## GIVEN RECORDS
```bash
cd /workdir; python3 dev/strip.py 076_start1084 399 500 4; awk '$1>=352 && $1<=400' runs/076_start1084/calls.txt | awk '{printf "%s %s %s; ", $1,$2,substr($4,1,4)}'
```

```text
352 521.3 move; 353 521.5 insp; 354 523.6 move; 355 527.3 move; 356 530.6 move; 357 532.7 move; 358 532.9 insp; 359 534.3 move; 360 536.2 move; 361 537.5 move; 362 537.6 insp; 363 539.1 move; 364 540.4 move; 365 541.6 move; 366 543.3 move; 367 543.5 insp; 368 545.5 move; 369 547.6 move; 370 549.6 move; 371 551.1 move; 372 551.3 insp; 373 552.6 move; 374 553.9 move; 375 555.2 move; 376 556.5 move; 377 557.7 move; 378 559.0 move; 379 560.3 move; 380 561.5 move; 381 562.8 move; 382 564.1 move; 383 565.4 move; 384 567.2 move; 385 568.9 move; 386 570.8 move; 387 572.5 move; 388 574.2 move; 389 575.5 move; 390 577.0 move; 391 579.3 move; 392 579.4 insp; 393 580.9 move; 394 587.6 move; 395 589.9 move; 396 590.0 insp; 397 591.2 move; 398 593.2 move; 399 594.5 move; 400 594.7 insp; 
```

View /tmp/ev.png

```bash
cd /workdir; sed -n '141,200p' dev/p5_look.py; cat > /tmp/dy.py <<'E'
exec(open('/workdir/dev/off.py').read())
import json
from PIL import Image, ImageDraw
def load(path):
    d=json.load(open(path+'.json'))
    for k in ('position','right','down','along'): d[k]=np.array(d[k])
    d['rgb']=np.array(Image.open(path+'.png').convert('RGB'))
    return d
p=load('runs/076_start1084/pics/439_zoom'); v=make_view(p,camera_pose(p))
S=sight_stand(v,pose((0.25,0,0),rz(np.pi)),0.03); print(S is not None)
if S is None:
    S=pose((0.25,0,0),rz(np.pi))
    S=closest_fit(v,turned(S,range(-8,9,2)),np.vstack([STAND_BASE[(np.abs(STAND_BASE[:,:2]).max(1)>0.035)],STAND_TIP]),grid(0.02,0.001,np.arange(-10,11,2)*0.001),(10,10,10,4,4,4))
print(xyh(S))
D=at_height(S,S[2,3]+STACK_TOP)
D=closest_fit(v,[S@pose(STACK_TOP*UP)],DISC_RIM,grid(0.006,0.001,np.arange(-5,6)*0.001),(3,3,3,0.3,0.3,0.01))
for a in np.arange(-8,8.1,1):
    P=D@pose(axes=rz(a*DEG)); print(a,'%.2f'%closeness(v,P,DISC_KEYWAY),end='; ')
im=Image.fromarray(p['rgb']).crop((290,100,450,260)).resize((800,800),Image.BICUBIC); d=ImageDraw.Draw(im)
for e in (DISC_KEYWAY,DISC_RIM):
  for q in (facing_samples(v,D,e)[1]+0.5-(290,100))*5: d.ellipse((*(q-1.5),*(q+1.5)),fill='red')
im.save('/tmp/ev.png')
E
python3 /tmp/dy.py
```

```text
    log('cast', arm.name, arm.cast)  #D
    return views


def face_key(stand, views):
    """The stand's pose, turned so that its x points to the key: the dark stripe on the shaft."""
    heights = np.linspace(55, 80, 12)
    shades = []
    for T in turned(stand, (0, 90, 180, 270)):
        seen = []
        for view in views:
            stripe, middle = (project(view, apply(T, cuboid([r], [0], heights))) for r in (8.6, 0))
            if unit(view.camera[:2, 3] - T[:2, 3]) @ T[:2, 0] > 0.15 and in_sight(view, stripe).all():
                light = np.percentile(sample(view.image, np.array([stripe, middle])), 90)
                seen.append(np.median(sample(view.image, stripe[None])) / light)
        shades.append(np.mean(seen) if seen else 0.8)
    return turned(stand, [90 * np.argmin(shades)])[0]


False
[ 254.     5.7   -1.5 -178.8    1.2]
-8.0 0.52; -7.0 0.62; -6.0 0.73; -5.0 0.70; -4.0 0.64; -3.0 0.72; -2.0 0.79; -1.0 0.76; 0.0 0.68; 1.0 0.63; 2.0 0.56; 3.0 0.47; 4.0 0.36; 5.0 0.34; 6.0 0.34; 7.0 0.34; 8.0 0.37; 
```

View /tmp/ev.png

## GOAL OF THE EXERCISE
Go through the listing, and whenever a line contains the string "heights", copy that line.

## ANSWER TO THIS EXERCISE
    heights = np.linspace(55, 80, 12)
            stripe, middle = (project(view, apply(T, cuboid([r], [0], heights))) for r in (8.6, 0))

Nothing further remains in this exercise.